To become disabled, I had to allow myself to be consecrated by the people who were wisest of heart. I had to be honest, and stop indulging the vitriolic lies I was creating and perpetuating. I had to state what I needed, just as explicitly as G-d stated Her intricate instructions to Moses. I needed the same people Aaron needed. People who understood me, my vitality, and why it was crucial that I be this new iteration of myself. Each day, I had to wake up and choose to allow myself to be adorned, supported, and revered.
My husband and our mothers were patient with me. My best friend whispered the machinations of strength and courage that I needed to offset the vulnerability. I intentionally surrounded myself with people who knew me well enough to know that what I had to give the world was only going to be amplified by my new reality. I was no longer desperate to return to a past that was only ever an illusion, realizing the suffering I was so defined by was only ever a path to estrangement and isolation. By the end of my consecration, I felt like Aaron: undeniably and splendidly othered.
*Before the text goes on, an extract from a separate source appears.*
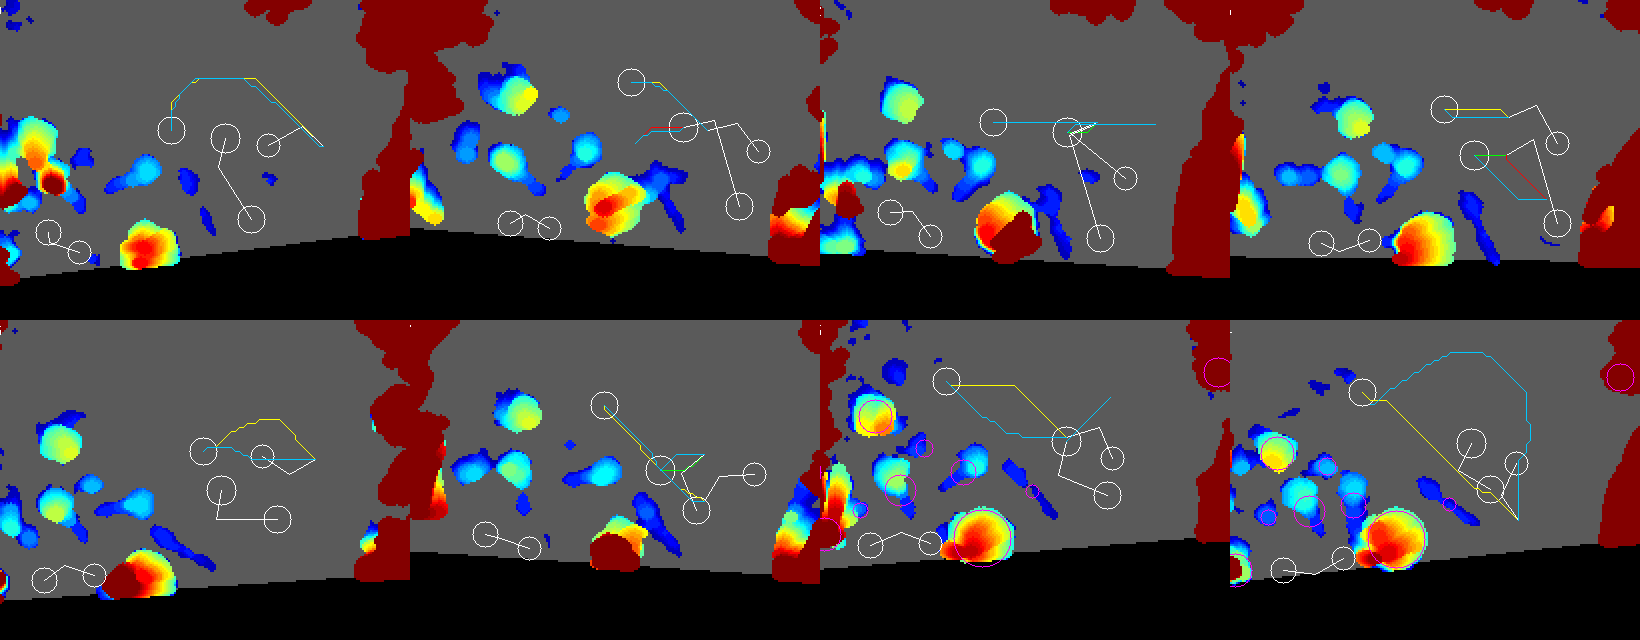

As humans we often find our identity and function shifting from setting to setting. We curate versions of ourselves that best fulfill the needs of those who need us, and neatly tuck away the aspects of ourselves that don’t serve us in those roles. But hiding can become a dangerous temptation into isolation and vanity when we believe our truth is an uncomfortable blight, and not an adornment. Disability comes with struggle, with exhaustion, with pain, and if offered the opportunity to rid myself of it, I would. But the truth of my disability, the vulnerability, the bravery, the realness of my need- those are my vestments of dignity and splendor, that once established - cannot be ignored. Like Aaron, I chose divine otherness.
Om Green believes that we are always in the making and never made. She is a Jewish creative from the Southeastern USA, who focuses her essays and poems on wanting as an act of rebellion. She is also disabled.